Nowadays, we’re all so focused on having everything figured out in our 20s that we miss the benefits of taking our time. Late bloomers often have no choice in the matter. Whether its being a late bloomer financially, or a late bloomer who is just now accepting all your curves (or LACK thereof LOL); being late to the game teaches you a thing or two.

1. Many times you develop empathy for others. Late bloomers often feel like outcast and develop empathy for those who are different from mainstream society.

2. You have a strong sense of who you are because you were never able to fit into popular stereotypes.

3. Playing catch-up to different milestones helps you appreciate the experience more.

4. You learn from the mistakes of those who have gone before you.

5. Once you get older you’re not burnt out or bored by having already experienced things at an earlier age.
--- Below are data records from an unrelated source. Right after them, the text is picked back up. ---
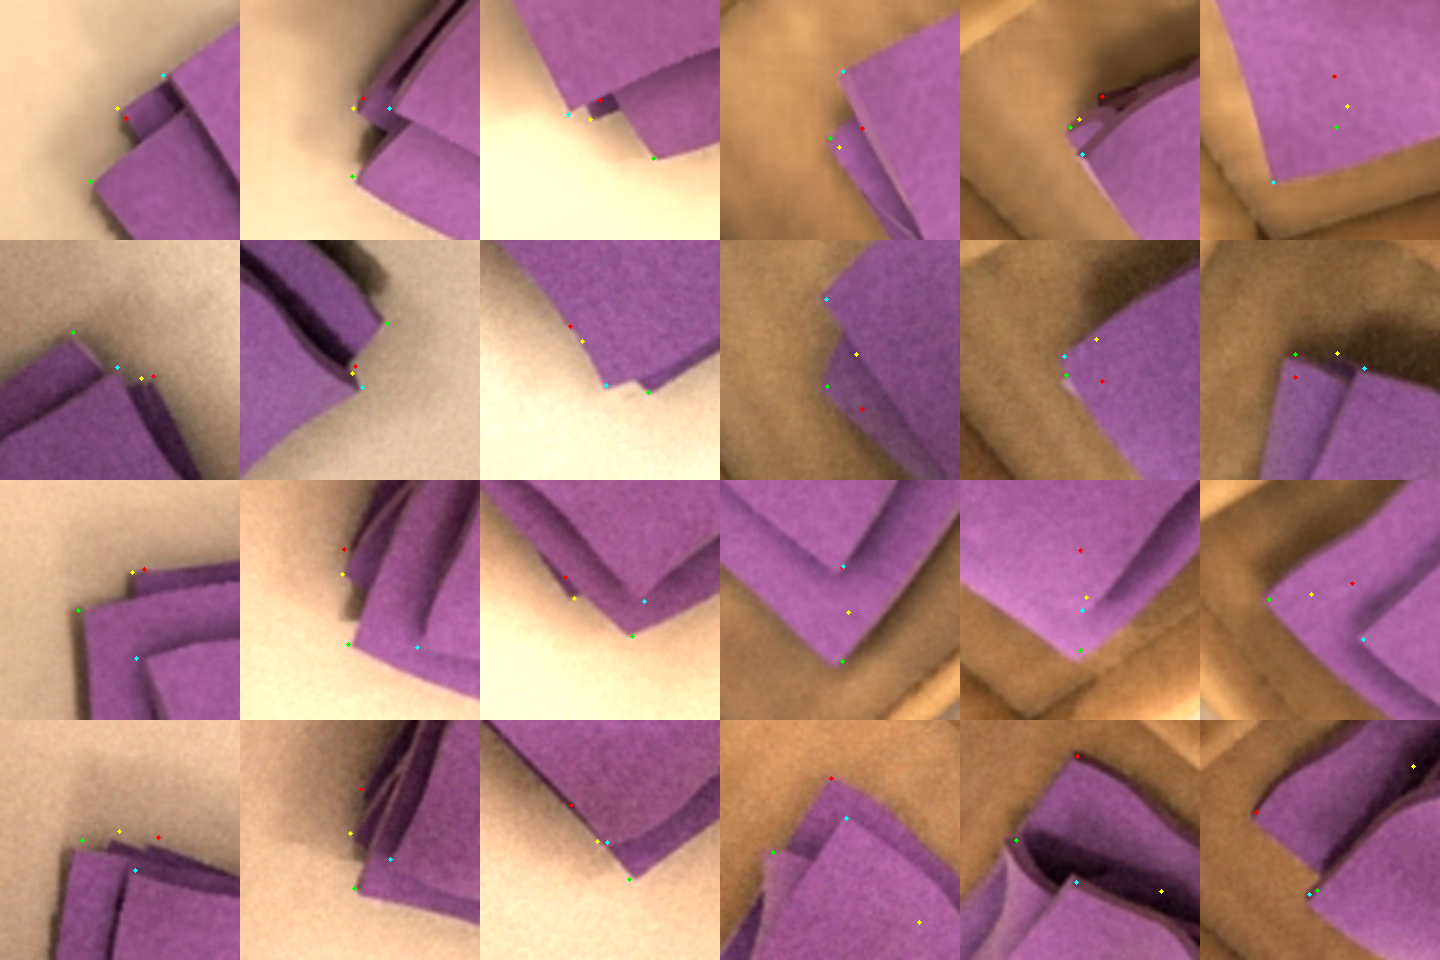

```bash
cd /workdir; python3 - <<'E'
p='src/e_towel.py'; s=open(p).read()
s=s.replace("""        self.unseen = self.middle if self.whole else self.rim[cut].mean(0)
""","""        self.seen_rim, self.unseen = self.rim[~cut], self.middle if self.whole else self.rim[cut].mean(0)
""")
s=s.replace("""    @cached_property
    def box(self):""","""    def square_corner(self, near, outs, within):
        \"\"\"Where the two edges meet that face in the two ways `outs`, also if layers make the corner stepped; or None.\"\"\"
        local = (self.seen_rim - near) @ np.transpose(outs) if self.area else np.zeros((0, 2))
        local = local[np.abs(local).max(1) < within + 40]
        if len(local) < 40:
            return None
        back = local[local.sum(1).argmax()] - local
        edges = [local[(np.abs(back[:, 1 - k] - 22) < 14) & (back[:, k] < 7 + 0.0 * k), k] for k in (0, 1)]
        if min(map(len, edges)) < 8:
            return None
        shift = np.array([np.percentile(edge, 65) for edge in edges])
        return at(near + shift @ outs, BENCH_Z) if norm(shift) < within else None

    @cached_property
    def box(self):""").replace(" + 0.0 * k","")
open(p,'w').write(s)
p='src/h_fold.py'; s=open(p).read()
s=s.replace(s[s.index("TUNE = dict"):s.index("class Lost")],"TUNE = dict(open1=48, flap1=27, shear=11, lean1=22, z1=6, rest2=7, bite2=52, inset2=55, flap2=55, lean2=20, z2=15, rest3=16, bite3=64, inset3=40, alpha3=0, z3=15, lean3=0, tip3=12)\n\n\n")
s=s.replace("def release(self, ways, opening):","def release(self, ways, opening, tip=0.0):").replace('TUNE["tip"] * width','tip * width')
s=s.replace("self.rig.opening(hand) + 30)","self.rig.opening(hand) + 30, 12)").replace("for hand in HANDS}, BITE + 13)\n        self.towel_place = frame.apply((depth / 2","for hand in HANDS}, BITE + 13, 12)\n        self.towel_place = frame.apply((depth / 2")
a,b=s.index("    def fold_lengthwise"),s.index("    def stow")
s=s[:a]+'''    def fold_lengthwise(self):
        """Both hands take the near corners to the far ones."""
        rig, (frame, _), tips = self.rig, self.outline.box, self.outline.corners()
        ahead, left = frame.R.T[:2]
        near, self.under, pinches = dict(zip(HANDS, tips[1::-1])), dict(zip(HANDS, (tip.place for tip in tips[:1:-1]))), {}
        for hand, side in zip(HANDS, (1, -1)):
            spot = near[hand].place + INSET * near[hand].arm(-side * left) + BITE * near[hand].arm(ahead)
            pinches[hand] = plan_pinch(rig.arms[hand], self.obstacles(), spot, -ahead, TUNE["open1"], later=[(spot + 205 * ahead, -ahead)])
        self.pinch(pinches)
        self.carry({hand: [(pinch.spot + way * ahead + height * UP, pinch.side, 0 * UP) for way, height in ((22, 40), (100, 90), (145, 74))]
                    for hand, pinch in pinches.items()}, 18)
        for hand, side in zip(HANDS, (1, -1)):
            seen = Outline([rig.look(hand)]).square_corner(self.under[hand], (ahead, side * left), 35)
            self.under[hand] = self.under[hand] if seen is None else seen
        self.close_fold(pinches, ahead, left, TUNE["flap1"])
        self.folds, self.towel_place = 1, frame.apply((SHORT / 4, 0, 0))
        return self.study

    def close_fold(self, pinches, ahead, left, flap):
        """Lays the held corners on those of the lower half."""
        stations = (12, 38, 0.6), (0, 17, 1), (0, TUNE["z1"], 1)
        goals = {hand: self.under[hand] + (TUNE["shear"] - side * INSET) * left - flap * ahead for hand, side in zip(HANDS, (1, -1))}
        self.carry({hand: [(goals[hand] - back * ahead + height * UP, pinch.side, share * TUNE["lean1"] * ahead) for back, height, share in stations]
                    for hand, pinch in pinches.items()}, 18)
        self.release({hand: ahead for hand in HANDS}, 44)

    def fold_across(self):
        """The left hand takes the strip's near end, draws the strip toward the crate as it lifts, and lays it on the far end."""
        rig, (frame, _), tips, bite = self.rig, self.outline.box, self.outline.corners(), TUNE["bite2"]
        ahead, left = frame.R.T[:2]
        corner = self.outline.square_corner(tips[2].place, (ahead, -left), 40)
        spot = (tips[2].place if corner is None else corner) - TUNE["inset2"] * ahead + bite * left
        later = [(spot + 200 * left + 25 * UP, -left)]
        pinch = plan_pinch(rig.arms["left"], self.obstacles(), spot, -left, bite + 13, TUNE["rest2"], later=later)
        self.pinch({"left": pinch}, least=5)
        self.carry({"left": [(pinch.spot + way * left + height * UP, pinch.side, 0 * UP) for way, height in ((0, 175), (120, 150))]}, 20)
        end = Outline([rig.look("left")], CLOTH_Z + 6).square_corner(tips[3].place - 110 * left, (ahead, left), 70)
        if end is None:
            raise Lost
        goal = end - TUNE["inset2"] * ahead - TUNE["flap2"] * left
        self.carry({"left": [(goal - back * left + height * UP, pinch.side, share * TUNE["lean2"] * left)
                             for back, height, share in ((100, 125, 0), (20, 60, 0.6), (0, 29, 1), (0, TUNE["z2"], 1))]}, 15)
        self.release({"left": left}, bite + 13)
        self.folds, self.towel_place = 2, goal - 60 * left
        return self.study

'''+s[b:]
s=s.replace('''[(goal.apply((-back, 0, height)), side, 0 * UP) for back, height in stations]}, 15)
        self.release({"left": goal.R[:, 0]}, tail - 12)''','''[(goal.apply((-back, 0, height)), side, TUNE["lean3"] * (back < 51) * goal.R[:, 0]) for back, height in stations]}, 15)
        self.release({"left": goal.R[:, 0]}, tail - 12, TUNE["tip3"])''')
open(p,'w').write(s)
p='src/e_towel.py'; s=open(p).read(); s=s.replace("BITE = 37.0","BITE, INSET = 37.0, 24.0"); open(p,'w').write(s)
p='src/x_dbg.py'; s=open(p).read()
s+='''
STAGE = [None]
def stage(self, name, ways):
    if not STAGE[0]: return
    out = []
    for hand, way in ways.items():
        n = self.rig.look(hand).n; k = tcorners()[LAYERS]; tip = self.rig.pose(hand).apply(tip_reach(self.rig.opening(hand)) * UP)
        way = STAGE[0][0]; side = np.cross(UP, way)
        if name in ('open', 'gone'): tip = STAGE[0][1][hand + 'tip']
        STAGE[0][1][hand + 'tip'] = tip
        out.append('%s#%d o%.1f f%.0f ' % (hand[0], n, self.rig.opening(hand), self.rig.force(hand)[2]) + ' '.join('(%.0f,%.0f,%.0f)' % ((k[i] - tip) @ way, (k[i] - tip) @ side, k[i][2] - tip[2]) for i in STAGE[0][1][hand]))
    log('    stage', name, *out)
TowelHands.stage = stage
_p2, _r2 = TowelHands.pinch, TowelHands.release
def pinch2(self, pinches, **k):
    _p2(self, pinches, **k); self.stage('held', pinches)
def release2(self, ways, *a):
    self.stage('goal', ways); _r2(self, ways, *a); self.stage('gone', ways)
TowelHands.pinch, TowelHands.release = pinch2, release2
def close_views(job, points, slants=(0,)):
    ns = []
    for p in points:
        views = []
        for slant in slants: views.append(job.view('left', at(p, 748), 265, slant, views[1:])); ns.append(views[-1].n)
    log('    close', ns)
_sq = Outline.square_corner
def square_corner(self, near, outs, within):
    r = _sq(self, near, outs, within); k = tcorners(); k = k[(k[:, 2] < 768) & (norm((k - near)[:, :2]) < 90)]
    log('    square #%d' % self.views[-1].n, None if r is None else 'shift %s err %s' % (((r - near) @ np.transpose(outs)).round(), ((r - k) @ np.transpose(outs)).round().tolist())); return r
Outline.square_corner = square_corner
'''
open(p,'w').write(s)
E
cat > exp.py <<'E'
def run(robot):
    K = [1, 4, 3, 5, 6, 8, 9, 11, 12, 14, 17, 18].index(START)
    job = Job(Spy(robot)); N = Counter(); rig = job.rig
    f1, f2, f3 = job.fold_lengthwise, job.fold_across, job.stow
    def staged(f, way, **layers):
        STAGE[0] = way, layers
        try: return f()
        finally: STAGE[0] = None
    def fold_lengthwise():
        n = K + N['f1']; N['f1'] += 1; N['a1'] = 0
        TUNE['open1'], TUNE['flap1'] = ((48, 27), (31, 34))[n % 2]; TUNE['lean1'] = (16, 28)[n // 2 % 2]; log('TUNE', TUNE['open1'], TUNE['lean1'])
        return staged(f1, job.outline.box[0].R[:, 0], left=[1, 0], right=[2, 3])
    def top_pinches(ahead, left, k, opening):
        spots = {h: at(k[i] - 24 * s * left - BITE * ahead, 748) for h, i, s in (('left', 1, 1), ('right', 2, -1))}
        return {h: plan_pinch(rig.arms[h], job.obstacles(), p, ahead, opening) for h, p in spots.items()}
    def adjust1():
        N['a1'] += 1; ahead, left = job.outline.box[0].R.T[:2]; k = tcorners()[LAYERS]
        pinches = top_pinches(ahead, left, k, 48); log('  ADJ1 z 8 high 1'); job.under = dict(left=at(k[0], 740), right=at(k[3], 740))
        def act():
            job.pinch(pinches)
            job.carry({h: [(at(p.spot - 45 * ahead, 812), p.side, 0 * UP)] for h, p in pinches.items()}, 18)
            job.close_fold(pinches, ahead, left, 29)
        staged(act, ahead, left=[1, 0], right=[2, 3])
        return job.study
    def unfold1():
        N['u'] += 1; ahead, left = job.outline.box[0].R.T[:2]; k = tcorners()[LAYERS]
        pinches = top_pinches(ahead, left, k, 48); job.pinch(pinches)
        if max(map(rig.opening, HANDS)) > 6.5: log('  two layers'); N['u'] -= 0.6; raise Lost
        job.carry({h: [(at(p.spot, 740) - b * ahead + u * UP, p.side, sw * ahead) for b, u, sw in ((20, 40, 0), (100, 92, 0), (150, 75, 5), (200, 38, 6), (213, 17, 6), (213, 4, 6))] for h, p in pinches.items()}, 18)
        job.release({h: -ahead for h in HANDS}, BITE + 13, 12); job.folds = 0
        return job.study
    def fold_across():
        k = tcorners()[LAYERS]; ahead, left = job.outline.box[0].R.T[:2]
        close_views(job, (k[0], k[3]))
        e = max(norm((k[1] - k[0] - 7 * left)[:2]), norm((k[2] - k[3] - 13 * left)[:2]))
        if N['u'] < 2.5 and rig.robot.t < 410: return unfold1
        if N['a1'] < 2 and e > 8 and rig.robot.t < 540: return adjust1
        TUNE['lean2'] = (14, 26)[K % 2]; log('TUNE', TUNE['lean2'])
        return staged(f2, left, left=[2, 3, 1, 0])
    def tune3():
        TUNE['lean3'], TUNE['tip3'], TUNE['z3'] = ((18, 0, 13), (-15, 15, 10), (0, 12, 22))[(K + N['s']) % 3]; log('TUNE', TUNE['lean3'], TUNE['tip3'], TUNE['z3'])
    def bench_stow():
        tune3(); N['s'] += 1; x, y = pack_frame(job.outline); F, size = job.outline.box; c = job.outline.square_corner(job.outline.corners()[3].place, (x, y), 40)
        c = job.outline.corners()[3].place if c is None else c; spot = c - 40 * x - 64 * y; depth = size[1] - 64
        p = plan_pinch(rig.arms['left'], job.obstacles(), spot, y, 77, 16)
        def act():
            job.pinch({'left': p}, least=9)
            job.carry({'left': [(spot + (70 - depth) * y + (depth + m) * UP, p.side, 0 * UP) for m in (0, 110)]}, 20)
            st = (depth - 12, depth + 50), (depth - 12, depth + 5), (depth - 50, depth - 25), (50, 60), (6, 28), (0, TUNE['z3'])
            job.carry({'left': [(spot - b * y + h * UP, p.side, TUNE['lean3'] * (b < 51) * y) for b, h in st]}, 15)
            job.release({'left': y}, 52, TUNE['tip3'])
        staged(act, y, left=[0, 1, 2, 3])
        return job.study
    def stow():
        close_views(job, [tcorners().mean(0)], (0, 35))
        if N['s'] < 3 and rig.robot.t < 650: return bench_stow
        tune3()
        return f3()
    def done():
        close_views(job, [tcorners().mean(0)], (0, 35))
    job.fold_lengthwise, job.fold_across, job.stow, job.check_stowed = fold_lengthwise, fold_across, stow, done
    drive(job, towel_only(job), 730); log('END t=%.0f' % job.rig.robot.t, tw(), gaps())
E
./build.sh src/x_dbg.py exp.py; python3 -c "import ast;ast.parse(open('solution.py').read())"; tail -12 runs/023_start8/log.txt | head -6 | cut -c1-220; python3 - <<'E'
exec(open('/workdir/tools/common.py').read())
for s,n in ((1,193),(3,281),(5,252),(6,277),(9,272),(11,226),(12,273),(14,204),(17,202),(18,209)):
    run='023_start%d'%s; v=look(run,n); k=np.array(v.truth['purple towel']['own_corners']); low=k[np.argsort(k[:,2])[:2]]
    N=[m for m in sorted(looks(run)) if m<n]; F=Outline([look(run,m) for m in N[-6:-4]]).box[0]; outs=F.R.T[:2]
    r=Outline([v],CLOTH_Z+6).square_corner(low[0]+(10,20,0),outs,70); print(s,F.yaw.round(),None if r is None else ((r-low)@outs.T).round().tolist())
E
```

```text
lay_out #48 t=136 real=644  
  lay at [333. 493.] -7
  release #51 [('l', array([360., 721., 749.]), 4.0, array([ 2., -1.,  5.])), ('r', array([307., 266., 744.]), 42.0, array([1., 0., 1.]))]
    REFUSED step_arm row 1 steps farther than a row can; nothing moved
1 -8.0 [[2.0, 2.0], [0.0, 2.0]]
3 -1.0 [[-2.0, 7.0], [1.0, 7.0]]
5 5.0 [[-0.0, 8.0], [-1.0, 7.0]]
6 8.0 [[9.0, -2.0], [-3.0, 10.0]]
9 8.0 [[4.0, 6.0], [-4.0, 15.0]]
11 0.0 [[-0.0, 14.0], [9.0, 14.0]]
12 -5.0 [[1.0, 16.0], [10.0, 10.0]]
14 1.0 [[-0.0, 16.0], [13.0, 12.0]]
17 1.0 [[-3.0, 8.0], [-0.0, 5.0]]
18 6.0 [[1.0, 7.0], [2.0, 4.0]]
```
As a late bloomer don’t ever think that being different is a bad thing. Everyone is different in some way. And as corny as it sounds your lateness is what makes you special.When you discover your talents and skills at an older age you often are then equipped to nurture them.

I had two older sisters who were popular throughout high school because they already had a strong sense of who they were.While I loved seeing their experiences, I couldn’t mimic them even if I wanted to.

I was still lame through college. I think I might be lame still but in MY mind I’ve been poppin’ since Junior high sooooo who knows. However, being a late bloomer has taught me to appreciate exactly who I am, the way I am. I hope that all the late bloomers out there will feel the same way about themselves because Glo’ ups are inevitable but loving yourself; well, that’s entirely up to you.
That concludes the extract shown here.